Opinião
David e Golias
O que explica que as grandes empresas falhem estas novas hipóteses geradas por novas tecnologias?
A teoria da inovação diz-nos que, tendo em conta os ciclos de vida das tecnologias, os mercados tendem a assistir a uma oscilação entre a importância para a geração de inovação dos pequenos empreendedores versus as grandes empresas e os seus enormes laboratórios de I&D.
Quando uma nova tecnologia nasce existem hipóteses para pequenos empreendedores, que apostam na inovação de produto, exploratória e arquitetural (no início do século XX a Europa contava com largas centenas de fabricantes de automóveis, no final dos anos 70 e princípio dos anos 80 existiam centenas de empresas que apostavam em novos desenhos de microcomputadores e sistemas operativos).
Muitas vezes, as empresas incumbentes ignoram essas tecnologias emergentes, porque estão concentradas em servir vastos segmentos de mercado rentáveis, com tecnologias e produtos estabelecidos (isto explica porque os construtores de automóveis ignoraram o nascente nicho de carros elétricos, que foi ocupado pela pequena Tesla, há cerca 15 anos, quando lançou o seu Roadster). Este fenómeno foi cunhado pelo professor Clayton M. Christensen como o “Dilema do Inovador”.

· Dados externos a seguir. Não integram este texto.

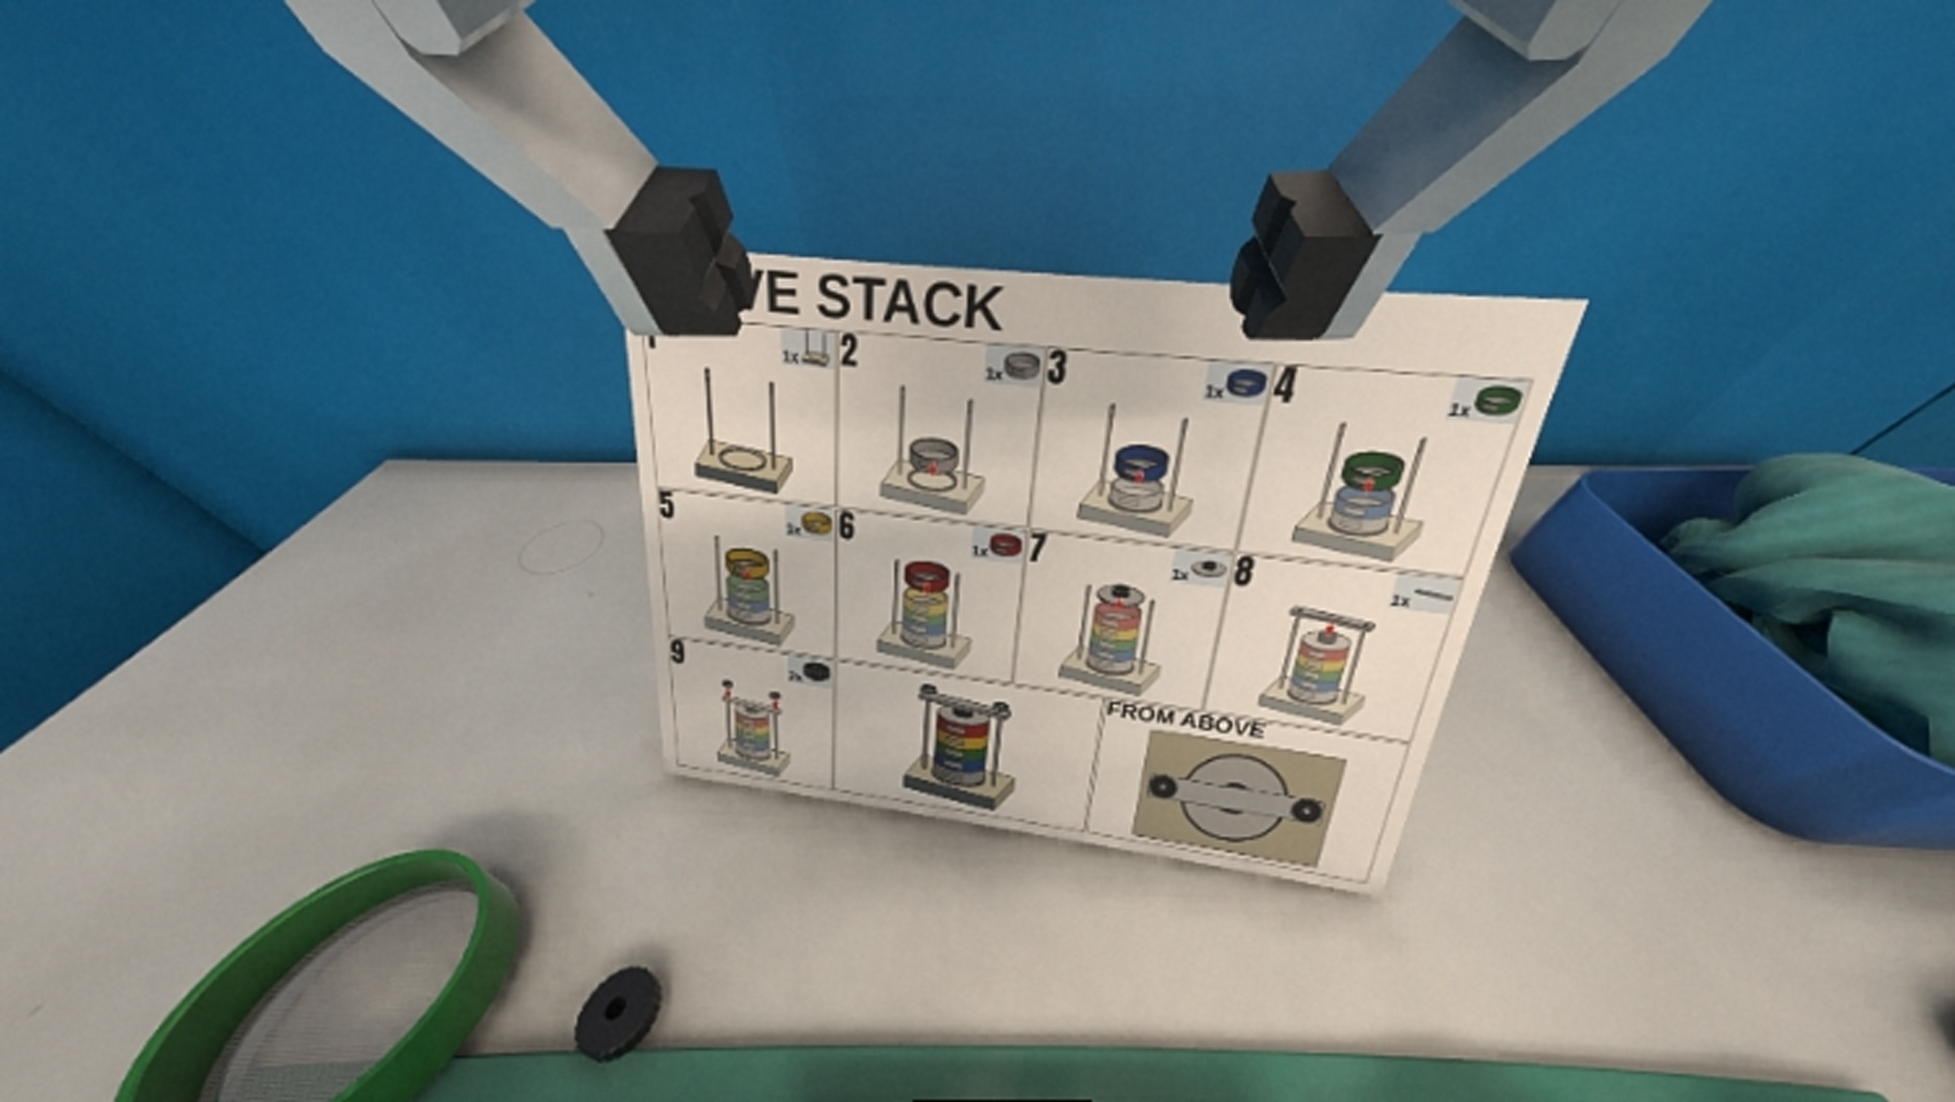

À medida que mercado e tecnologia amadurecem, a inovação deixa de ser exploratória e passa a existir o estabelecimento de um design dominante (no setor automóvel há 115 anos o Ford modelo T, no caso dos computadores o IBM-PC, e atualmente no setor dos automóveis elétricos o modelo S/3 da Tesla).
Quando isto acontece, as empresas deixam de se focar em pequenos nichos de utilizadores iniciais e concentram-se na maioria do mercado, a inovação passa a estar a ser centrada em processos (produzir mais barato e melhor) e muitas empresas desaparecem. As hipóteses dos “pequenos” empreendedores (“numa garagem”, como Bill Gates ou Steve Jobs no início dos anos 1980) desaparecem.
O que explica que as grandes empresas falhem estas novas hipóteses geradas por novas tecnologias? (Por exemplo, a Kodak inventou a fotografia digital, mas foi incapaz de desenvolver competências nessa área).
Possivelmente a inflexibilidade, a burocracia, a necessidade de servir os clientes atuais, o investimento em processos antigos e a falta de capacidade de aprender novas “coisas” (tudo fatores que as pequenas empresas trabalham melhor).
Mas serve esta crónica para refletir que talvez o mundo atual, demasiado concentrado em poucas empresas, com problemas de regulação eficaz (o livre funcionamento, ao contrário das teorias mais liberais, tem levado a oligopólios), está a impedir o triunfo dos pequenos em novas ondas tecnológicas.
O domínio da Microsoft ou Apple, constante, e o alargar dos seus monopólios a diversas áreas (do streaming à IA) não é positivo. Tal como não é positivo para novas regiões poderem fazer catching-up económico (como Portugal).
Veremos, assim, se o futuro trará novos David para enfrentar os Golias dos nossos tempos empresariais.